This is a challenging book. In a good way. I have read books before (such as “Deadly Waters” by Dot Hutchison) where the descriptions and topic just seemed to go to far as I nearly stopped reading (though was pleased that I didn’t). This book wasn’t a challenge in that way. Yes, the topics were hard to read about, but I thought they were generally handled well and it really helped you to understand the protagonist.
The topics that the book deals with include rape, mass executions, and false imprisonment. The author was so concerned about how the content could impact readers that a list of help/support lines are provided at the start of the book. This is a nice sentiment – but as all the listings were American with US telephone numbers, it’s a useless inclusion for many readers. Website links and a more international listing would have been better.
There are a few other errors here and there (e.g., swimming pools do not smell of chlorine – the smell is chloramines, essentially the result of the reaction of chlorine reacting with what else is in the water (primarily swimmer’s sweat and urine)), but the book contains such strong “pillars of truth” (i.e., true elements) that the errors are only a minor distraction (as was using the acronym “RICO” which isn’t used in the UK… it stands for Racketeer Influenced and Corrupt Organizations).
But let’s not beat about the bush – this book is incredibly graphic in places. If you are not into such books, then this book isn’t for you. However, just as Barry Eisler, for example, does, I found that the scenes were handled well and probably necessary – although (as with Eisler books) I sometimes found it hard to keep up with what was going on in some of the fight scenes.
The book – like a few I have read recently (and which has helped me inspire me how to handle my fourth novel) – largely works around two main timelines – “Before” and “After”. Even the viewpoints are changed between first and third person to help with the distinctions, which I thought was a clever twist and one that I may consider adopting. Although the book is largely written in relation to the protagonist – in many respects I don’t think the protagonist is my favourite character; that was Georgia, a teenage girl that the protagonist gets to know in the “After” parts.
One bit of the text that jumped out for me was the following:
“Look, Dad, Jaws. Just in time.”
“Peach, maybe Jaws isn’t Nena’s type of movie.”
“I love Jaws,” Nena said between mouthfuls. “It’s one of my favorites.”
Reading this book shortly after re-watching Jaws and going to see the play “The Shark is Broken“, it made me smile to come across this bit of text. I have also included a mention of Jaws in my novel Tokyo 20/20 Vision as it’s also my favourite movie. Despite this, I didn’t completely warm to Nena and I’m still not sure whether I will want to read the next in the series – I wonder what it will be like without the other timeline providing the basis for understanding the character. But, then again, this book was so well written, I’m sure the author has something good planned so I will probably read the next one too.

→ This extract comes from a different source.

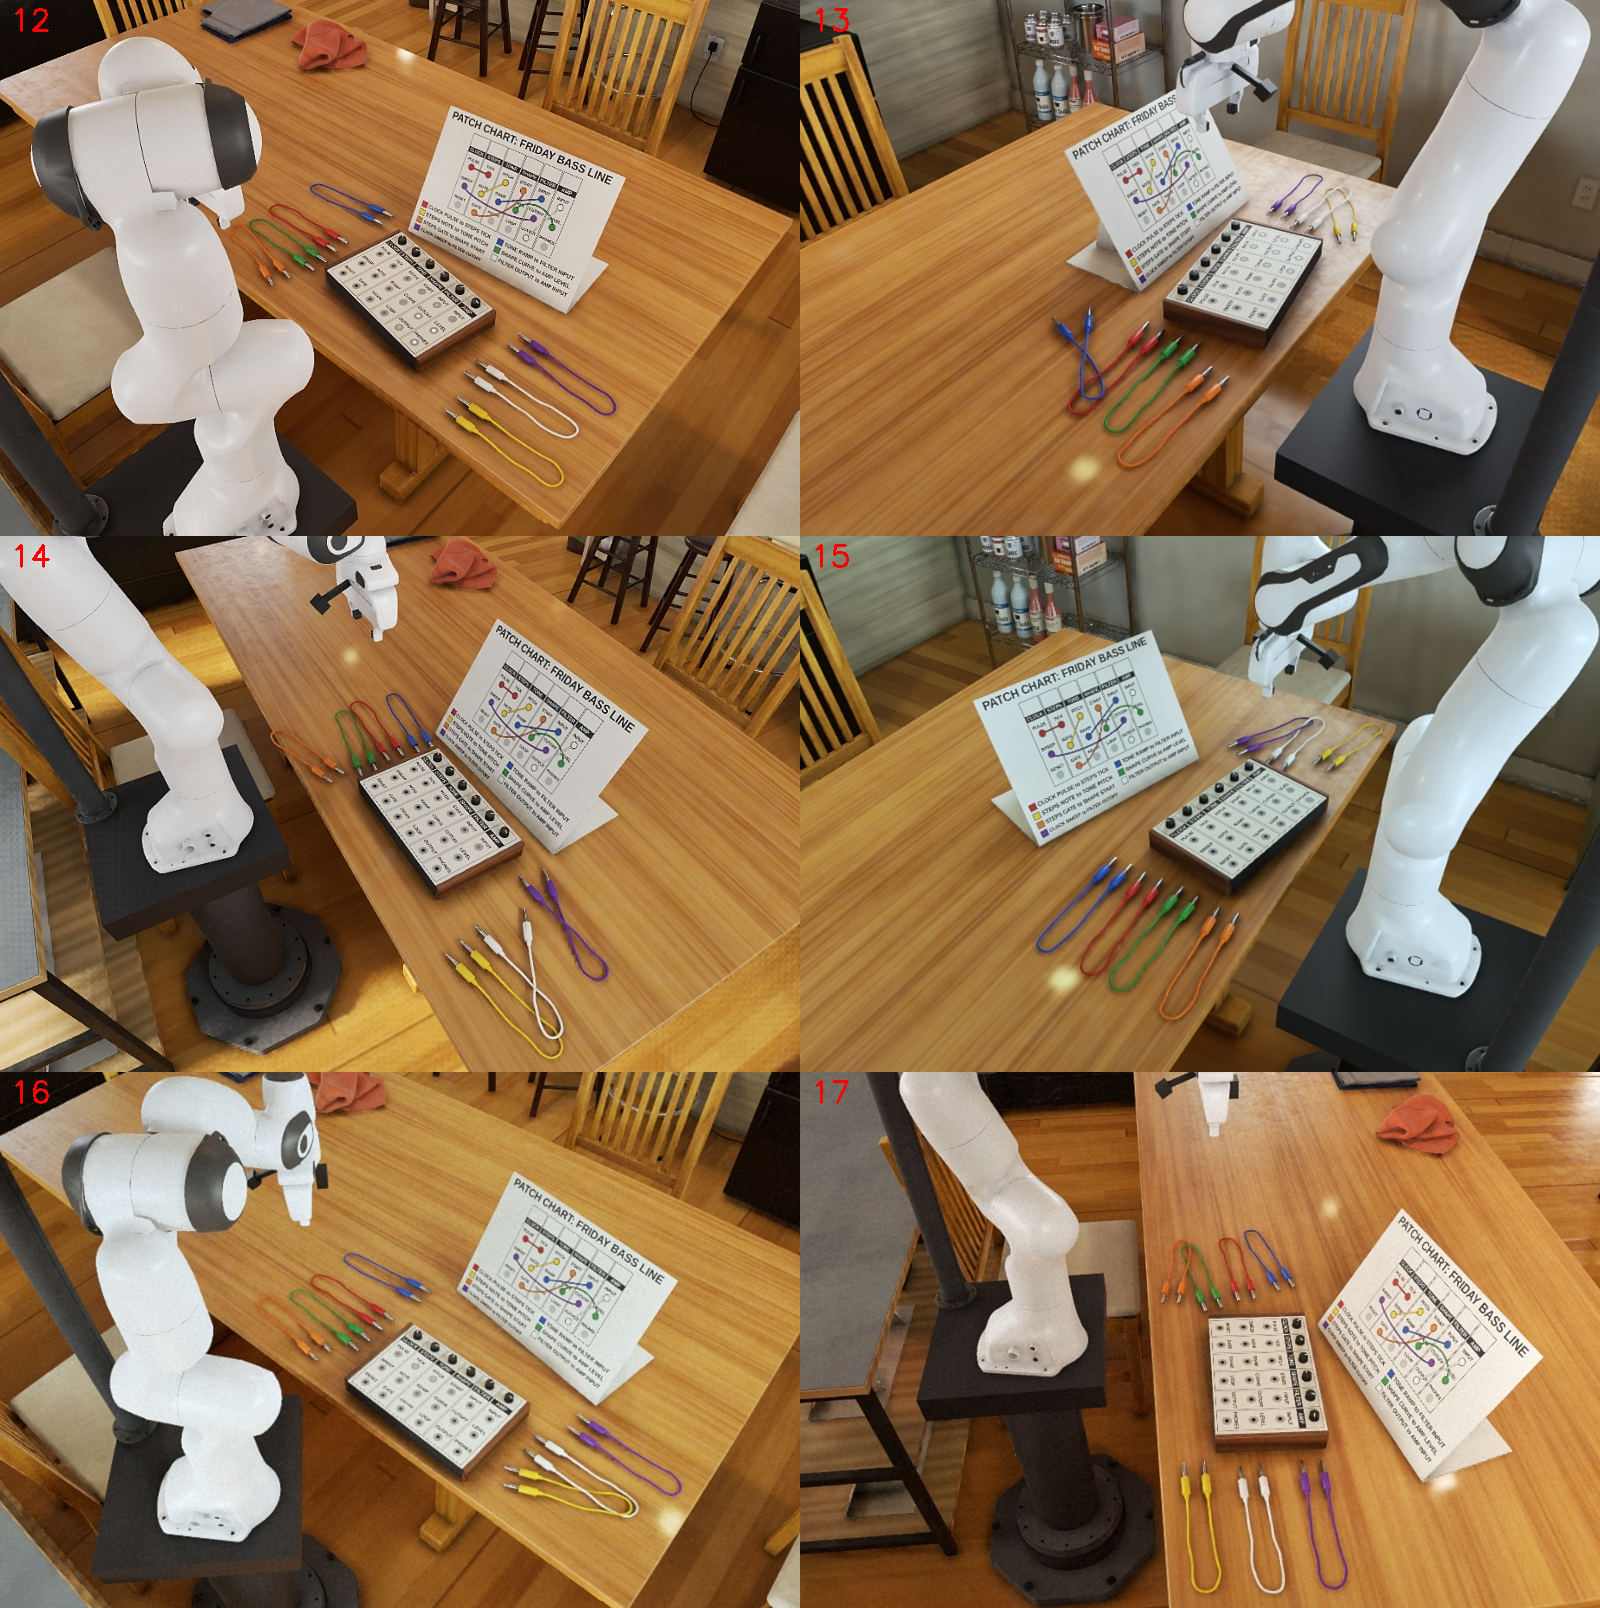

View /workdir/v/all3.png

The one thing that left me a little perplexed and disappointed was the final chapter. Not so much for its contents but for how/where it was set. Having had all of the “Before” and “After” chapters, I had expected the final chapter to make it much more obvious what the dividing point was between the two timelines. It doesn’t do this (I won’t say what it does do so not to spoil anything for you) and I was left wondering when/what the key change between the two timelines was. I was aware of when all the chapters were set in the “After” – but, and this could just be me, I wasn’t left with a memory of it being clear what the break between the two timelines was and why. Perhaps this will be revisited in the second book.
Anyway, although I had slightly mixed feelings about the ending, “Her Name is Knight” is a great read and I would highly recommend it.